Any formulation design and development program for a poorly water-soluble compound should start with a proper assessment of its solubility in biorelevant media as well as in pharmaceutical excipients. The dose-to-solubility ratio is a critical driver of technology selection. In addition, information of a compound’s solubility in pharmaceutical excipients is crucial to establishing its formulate-ability.

During this phase, we also assess the compound’s susceptibility to undergo physical or chemical changes on contact with the vehicle or medium of interest.
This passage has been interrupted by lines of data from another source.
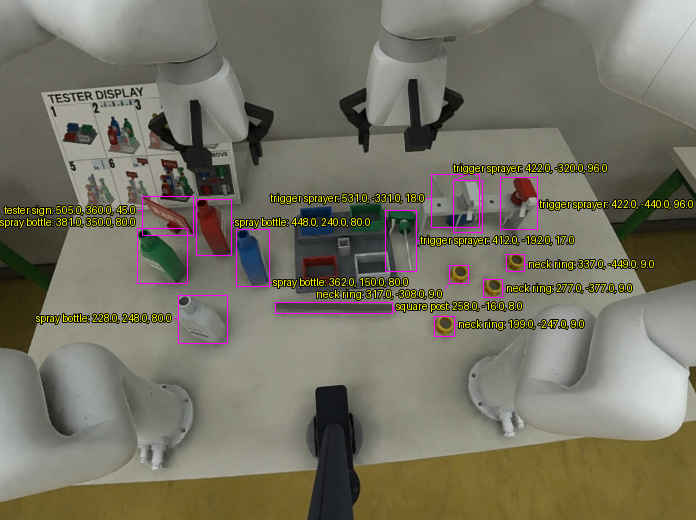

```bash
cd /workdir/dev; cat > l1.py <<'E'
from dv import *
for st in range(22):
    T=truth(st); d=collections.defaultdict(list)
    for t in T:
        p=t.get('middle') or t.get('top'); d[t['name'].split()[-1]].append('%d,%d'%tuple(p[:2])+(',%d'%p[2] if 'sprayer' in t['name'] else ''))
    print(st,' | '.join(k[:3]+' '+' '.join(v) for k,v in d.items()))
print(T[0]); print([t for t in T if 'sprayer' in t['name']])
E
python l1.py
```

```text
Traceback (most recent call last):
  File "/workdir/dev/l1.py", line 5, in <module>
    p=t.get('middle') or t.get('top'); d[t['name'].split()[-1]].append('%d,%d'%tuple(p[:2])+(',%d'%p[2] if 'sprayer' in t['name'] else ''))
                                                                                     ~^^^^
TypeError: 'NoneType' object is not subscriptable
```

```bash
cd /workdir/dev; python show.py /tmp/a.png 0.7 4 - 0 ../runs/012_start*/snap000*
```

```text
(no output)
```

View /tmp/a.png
In this phase, we map out the formulation options based on the compound’s solubility profile. We construct prototype formulations and assess these for physical and or chemical stability. In addition, prototype formulations are assessed for their ability to enhance dissolution rate and/or apparent solubility via one or more state-of-the-art dissolution tests.

We rarely employ compendial dissolution tests at Harpago, as these fail to incorporate the complex, dynamic conditions of the human gastrointestinal tract. We continuously update our in vitro dissolution tools according to the very rapidly evolving state of the art in this field. We typically use a tiered approach, whereby formulations are subjected to increased levels of ‘stress’ (in terms of pH, mixing conditions or media volume) to identify those prototypes that perform robustly across the broadest range of conditions.

We have embraced the use of physiology-based pharmacokinetic models to guide formulation design. The solubility and dissolution information gathered experimentally gets fed into our in-silico models, which allows us to dramatically reduce the level of lab experiments and to make more informed formulation selection decisions.

Only when we have built enough confidence that a formulation will provide the right level of solubility and bioavailability enhancement, we progress a formulation into development. In this phase, we process our prototype formulations into dosage forms suited for preclinical or early clinical use. These finished dosage forms are then again rigorously assessed for performance (solubility and dissolution enhancement) and physical and chemical stability.

Formulations passing all quality controls are subsequently manufactured to support preclinical or early clinical trials.